A carta aberta do ex-presidente Fernando Henrique aos tucanos é um toque de reunir a tropa para combater um possível governo Lula II. Além de desferir os mais duros ataques já feitos a Lula, ele puxa as orelhas do PSDB, faz e cobra autocrítica e admite, em duas passagens, que é tarde para recuperar o terreno perdido. Embora FH não fale por todos os tucanos, seu libelo é uma advertência ao presidente Lula sobre o quanto ele, se reeleito, precisará reforçar suas defesas no Congresso Nacional.

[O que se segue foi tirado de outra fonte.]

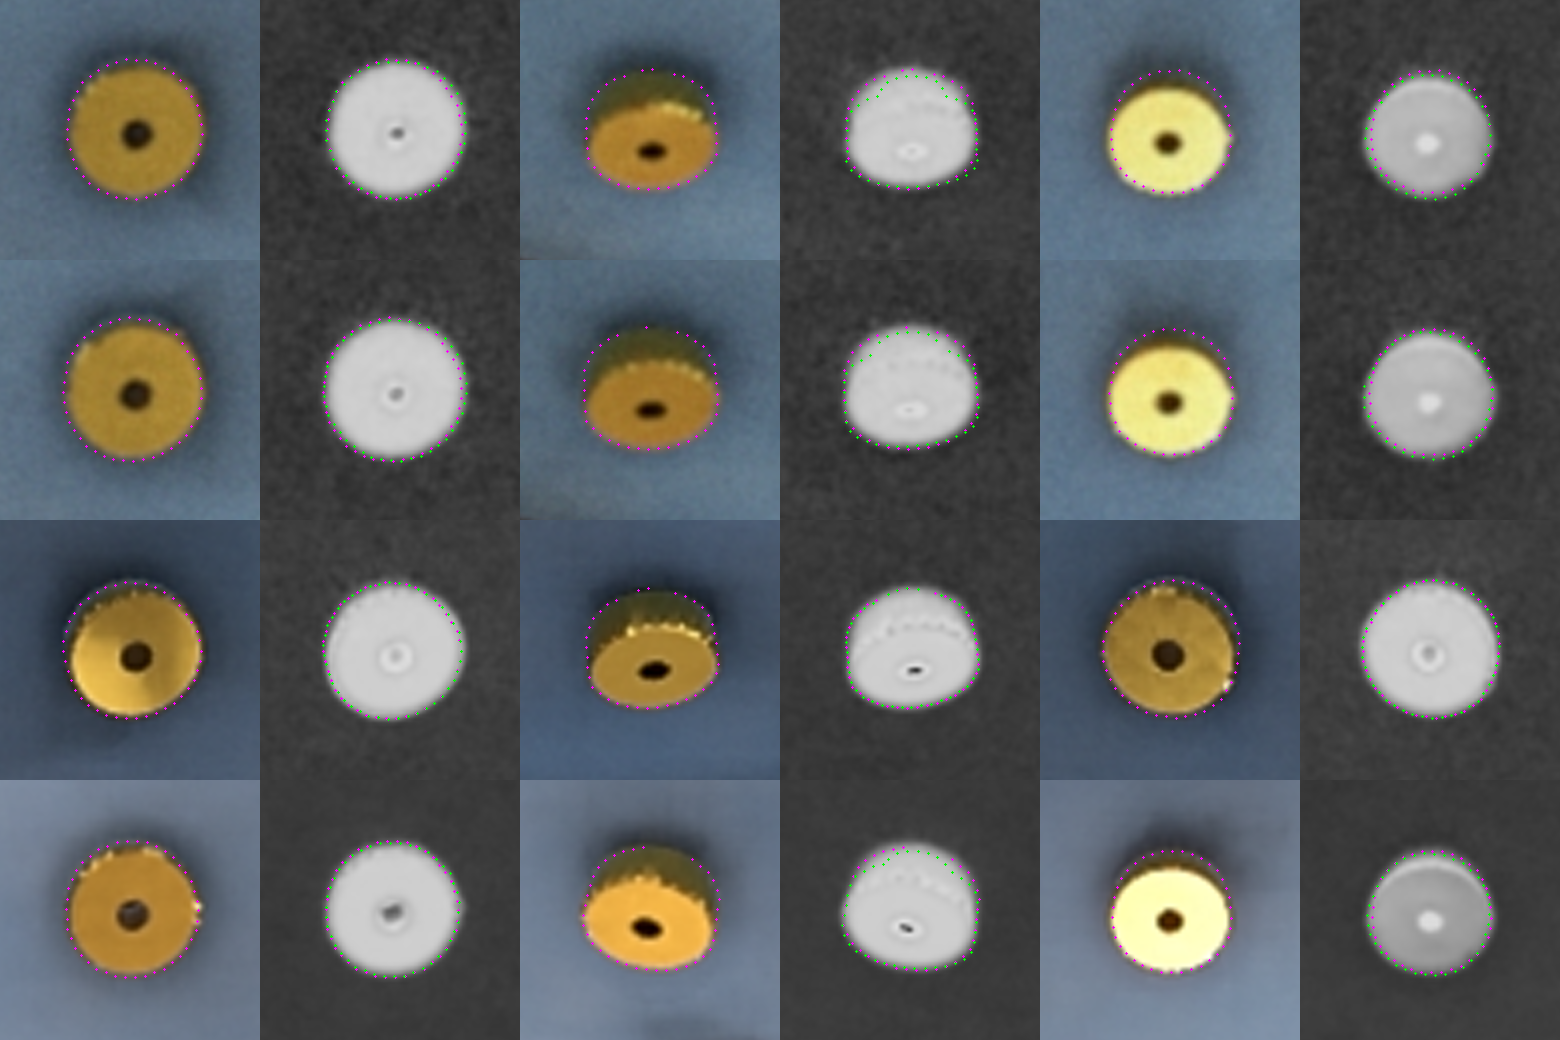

É saudável e oportuno, para um partido sempre acusado de usufruir dos comodismos do muro e de agir como uma numerosa tribo sem caciques, que alguém ocupe o lugar de líder e formulador e aponte o lugar a ser ocupado. No duro ataque a Lula, a quem nega ¿condições morais¿ para governar, Fernando Henrique avança na afirmação de que ele é ¿passível de crime de responsabilidade¿. Essa é uma senha para que se retome a batalha pelo impeachment num possível segundo mandato. Não por acaso, tucanos e pefelistas gostam de citar o caso de Nixon, que renunciou antes de sofrer o impeachment pelos delitos do caso Watergate, ocorrido no mandato anterior à sua reeleição.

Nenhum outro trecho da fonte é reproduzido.